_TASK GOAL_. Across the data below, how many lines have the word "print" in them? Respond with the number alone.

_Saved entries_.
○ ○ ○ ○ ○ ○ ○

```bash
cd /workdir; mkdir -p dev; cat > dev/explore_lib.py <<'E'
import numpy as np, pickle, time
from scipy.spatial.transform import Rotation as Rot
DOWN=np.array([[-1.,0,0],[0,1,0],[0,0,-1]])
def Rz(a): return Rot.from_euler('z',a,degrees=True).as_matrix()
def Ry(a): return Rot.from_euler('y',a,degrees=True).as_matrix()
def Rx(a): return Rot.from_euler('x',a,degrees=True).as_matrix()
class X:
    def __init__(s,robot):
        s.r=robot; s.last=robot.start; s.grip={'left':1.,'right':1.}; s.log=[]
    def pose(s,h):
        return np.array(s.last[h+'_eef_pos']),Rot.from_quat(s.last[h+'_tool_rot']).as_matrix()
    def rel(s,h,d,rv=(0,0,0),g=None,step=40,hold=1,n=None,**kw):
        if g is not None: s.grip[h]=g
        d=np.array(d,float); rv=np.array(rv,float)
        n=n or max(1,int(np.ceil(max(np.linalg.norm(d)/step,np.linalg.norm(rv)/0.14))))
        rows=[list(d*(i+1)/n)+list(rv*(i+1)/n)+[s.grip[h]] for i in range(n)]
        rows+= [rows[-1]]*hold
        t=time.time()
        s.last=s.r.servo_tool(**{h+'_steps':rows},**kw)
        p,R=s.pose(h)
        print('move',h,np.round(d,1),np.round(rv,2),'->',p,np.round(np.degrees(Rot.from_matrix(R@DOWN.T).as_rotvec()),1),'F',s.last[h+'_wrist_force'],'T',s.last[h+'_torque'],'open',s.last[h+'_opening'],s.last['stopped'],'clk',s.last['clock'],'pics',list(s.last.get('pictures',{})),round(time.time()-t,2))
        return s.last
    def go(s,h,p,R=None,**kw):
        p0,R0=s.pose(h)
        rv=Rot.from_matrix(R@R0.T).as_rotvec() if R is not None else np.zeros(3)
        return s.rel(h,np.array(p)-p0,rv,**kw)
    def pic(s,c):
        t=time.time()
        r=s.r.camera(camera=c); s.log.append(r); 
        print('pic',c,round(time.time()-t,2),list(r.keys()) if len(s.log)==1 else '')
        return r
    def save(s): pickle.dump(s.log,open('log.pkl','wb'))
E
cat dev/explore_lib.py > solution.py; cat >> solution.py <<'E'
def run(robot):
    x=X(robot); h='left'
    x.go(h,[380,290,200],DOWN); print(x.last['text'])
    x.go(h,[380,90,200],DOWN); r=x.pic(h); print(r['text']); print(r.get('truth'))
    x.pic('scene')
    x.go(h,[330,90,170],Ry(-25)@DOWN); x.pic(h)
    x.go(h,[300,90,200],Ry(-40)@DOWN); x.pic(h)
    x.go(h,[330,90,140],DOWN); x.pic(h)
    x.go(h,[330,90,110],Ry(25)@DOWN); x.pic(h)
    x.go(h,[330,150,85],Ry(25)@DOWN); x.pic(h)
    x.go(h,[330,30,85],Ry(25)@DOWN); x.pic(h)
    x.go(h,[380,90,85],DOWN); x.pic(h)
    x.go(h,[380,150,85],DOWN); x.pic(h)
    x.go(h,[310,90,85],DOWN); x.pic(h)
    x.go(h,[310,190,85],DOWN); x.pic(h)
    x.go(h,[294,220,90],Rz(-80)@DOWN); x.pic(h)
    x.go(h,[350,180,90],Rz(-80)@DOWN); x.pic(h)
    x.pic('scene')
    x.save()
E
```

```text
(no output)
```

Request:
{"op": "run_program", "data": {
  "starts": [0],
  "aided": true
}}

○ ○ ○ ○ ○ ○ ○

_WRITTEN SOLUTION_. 4